If you live in New Zealand, you are aware of potential natural disasters. Where I live, there will be a major earthquake at some time, but hopefully well in the future. In other places there are volcanoes, and some are huge. Lake Rotorua is part of a caldera from a rhyolite explosion about 220,000 years ago that threw up at least 340 cubic kilometers of rock. By comparison, the Mount St Helens eruption ejected in the order of 1 cubic km of rock. Taupo is even worse. It started erupting about 300,000 years ago and last erupted about 1800 years ago, when it devastated an area of about 20,000 square km with a pyroclastic surge and its caldera left a large lake (616 square kilometers area). Layers of ash a hundred meters deep covered nearby land. The Oranui event, about 27,000 years ago sent about 1100 cubic km of debris into the air, and was a hundred times more powerful than Krakatoa. Fortunately, these supervolcanoes do not erupt very often, although Taupo is also uncomfortably frequent, having up to 26 smaller eruptions between Oranui and the latest one. However, as far as we know, nobody has died in these explosions, largely because there were no people in New Zealand until well after the last one, the Maoris arriving somewhere like 1350 AD.
The most deadly eruption in New Zealand was Tarawera. Tarawera is a rhyolite dome, but apparently the explosion was basaltic. Basaltic eruptions, like in Hawaii, while destructive if you are in the way of a flow, are fairly harmless because the lava simply flows out like a very slow moving river. Escape should be possible, but some eruptions, like Tarawera, become explosive too. The rhyolite eruptions like those at Taupo are explosive because molten rhyolite is often very wet, so when the pressure comes off as the magma comes to the surface, the steam simply sends it explosively upwards, but basaltic volcanoes are different. A recent article in Physics World explains why there are different outcomes for essentially the same material.

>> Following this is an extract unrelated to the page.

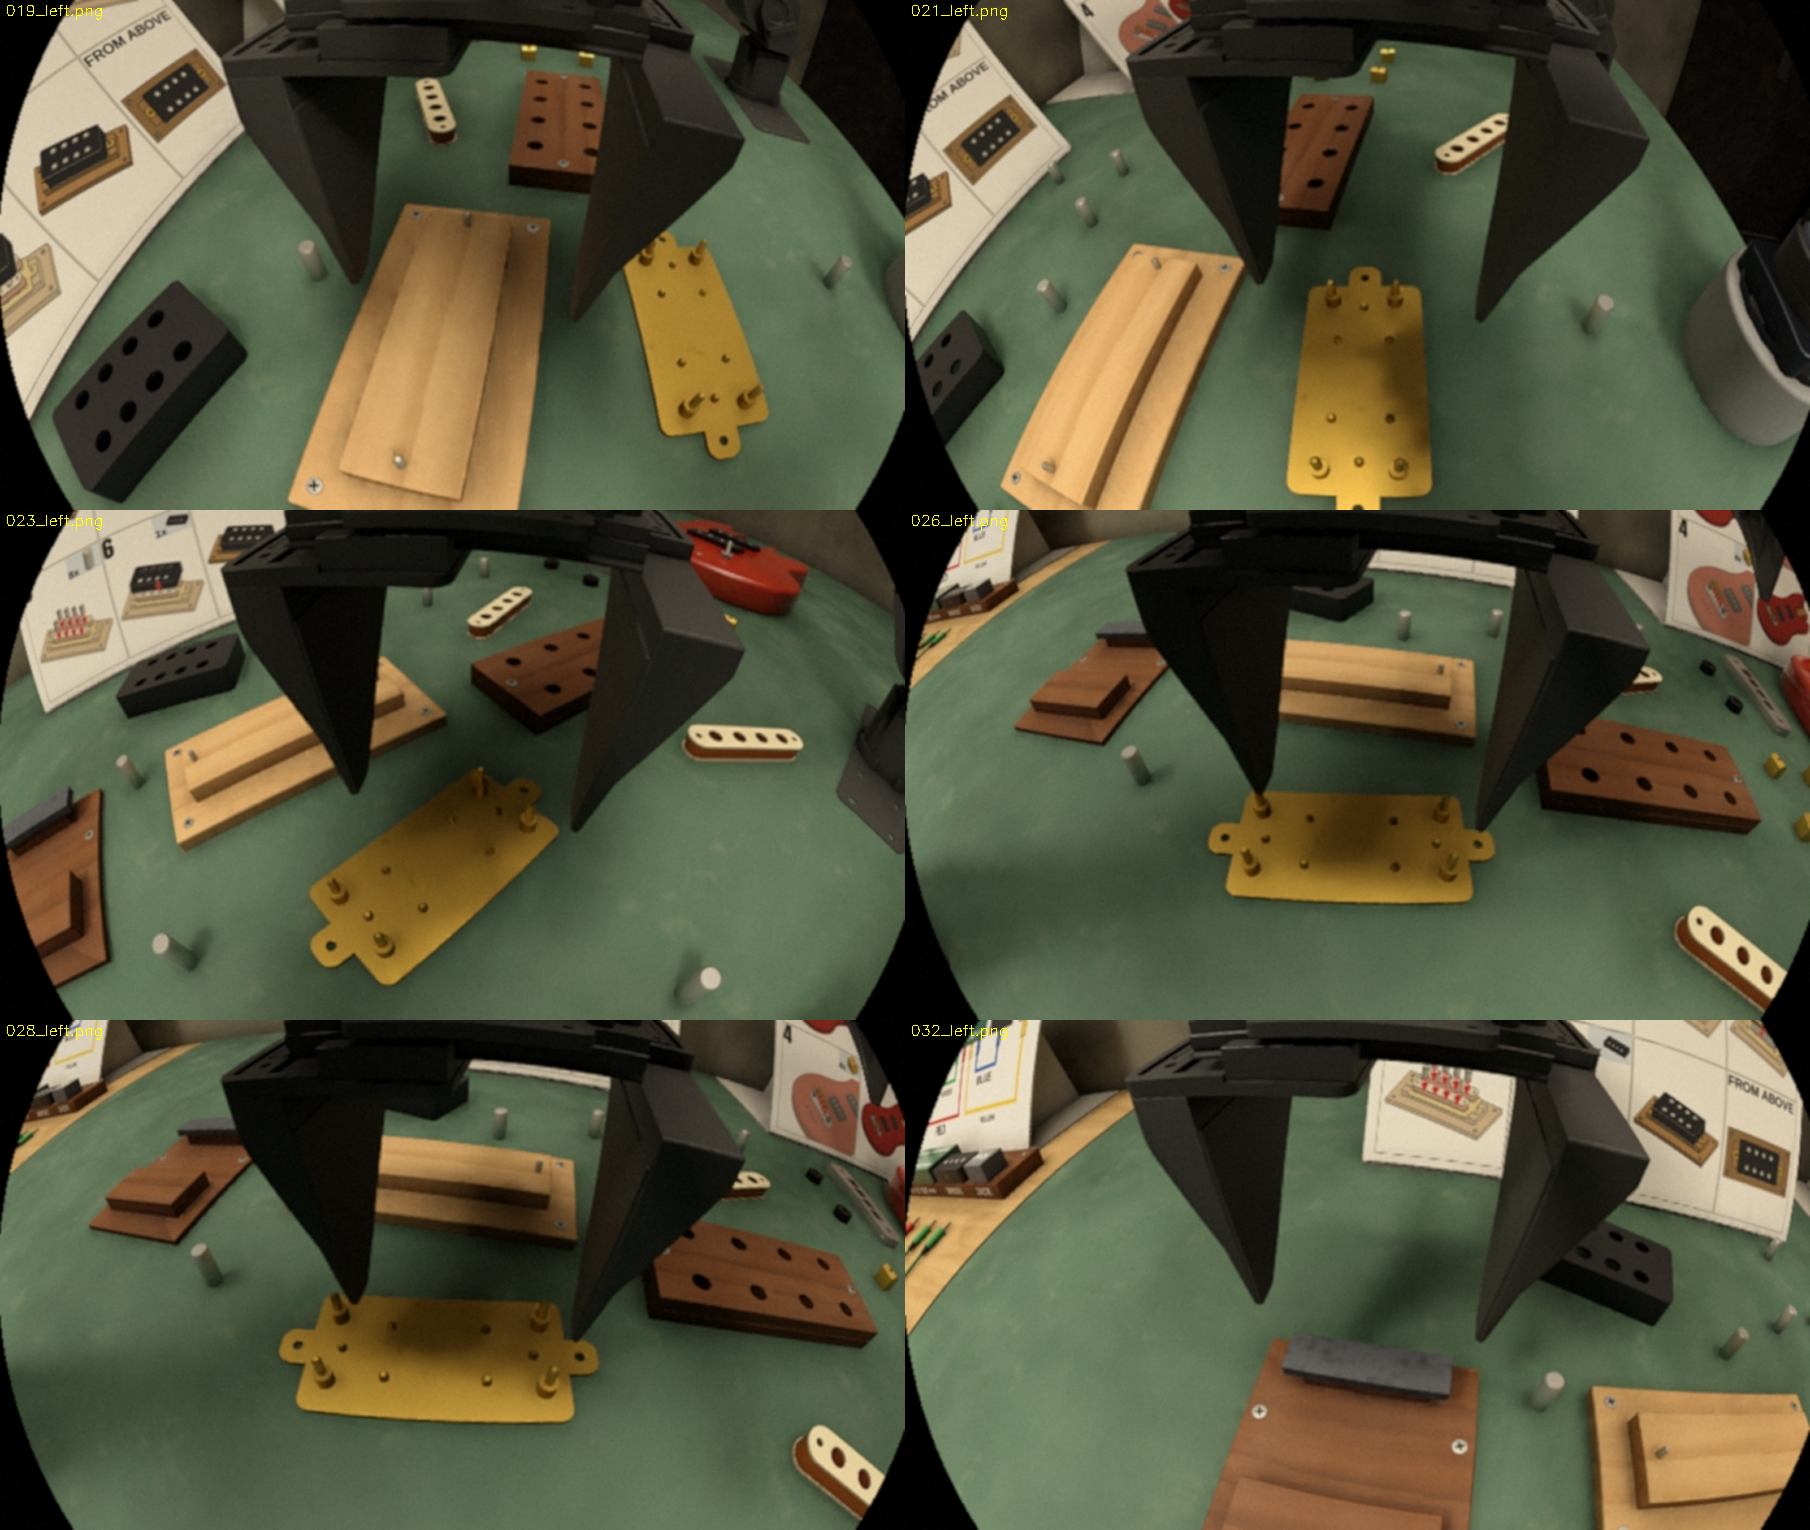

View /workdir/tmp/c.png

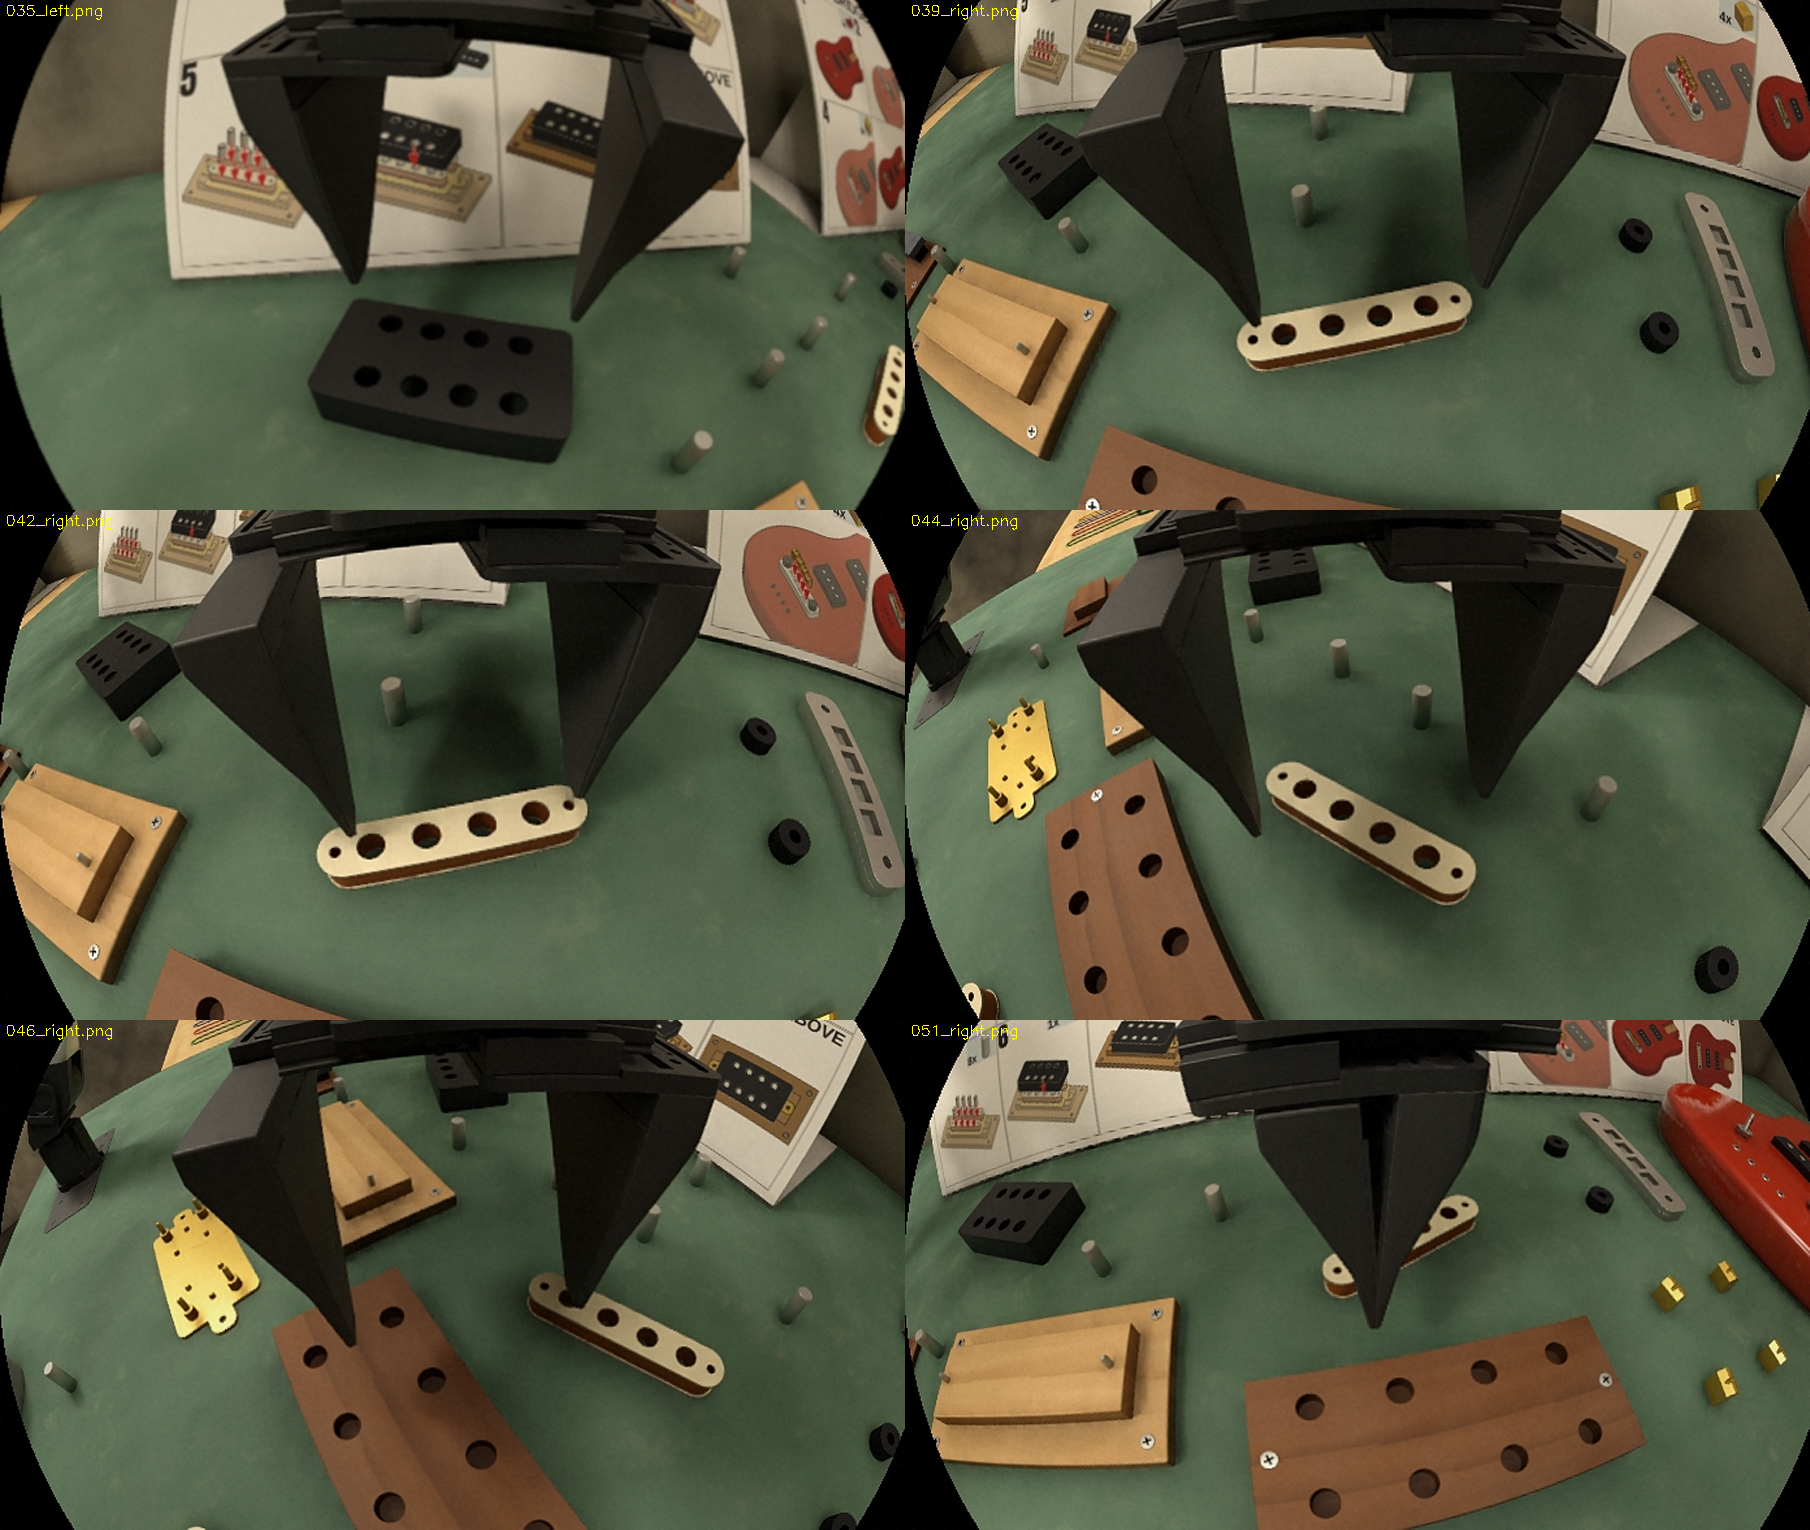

Basaltic magmas are apparently less viscous, and as the magma comes to the surface, the gases and steam are vented and the magma simply flows out, so what you get are clouds of steam and gas, often with small lumps of molten magma which gives a “fireworks” display, and a gently flowing river of magma. It turns out that the differences actually depend on the flow rate. If the flow rate is slow, or at least how the theory runs, the gases escape and the magma flows away and cools during the flow. If, however, it rises very quickly, say meters per second, it can cool at around 10 – 20 degrees per second. If it cools that quickly, the average basaltic magma forms nano-sized crystals. The theory then is, if it can get about 5% of the magma in this form, the crystals start to lock together, and when that happens the viscosity suddenly increases. Now the steam cannot escape so easily, the pressurised magma from below pushes it up, and at the surface the magma simply explodes with the steam content. That, of course, requires water, which is most likely in a subduction zone, and of course the subduction zone around New Zealand starts under the Pacific, where there is no shortage of water. It was the water content that led to the Tarawera event generate a pyroclastic surge, from which, once it starts, there is no escape, as the citizens of Pompeii would testify to if they were capable of testifying. And these sort of crises are those you cannot do anything about, other than note the warning signs and go elsewhere. The good thing about such volcanoes is that there is usually a few days warning. But if Taupo decided to erupt again, how far away is safe?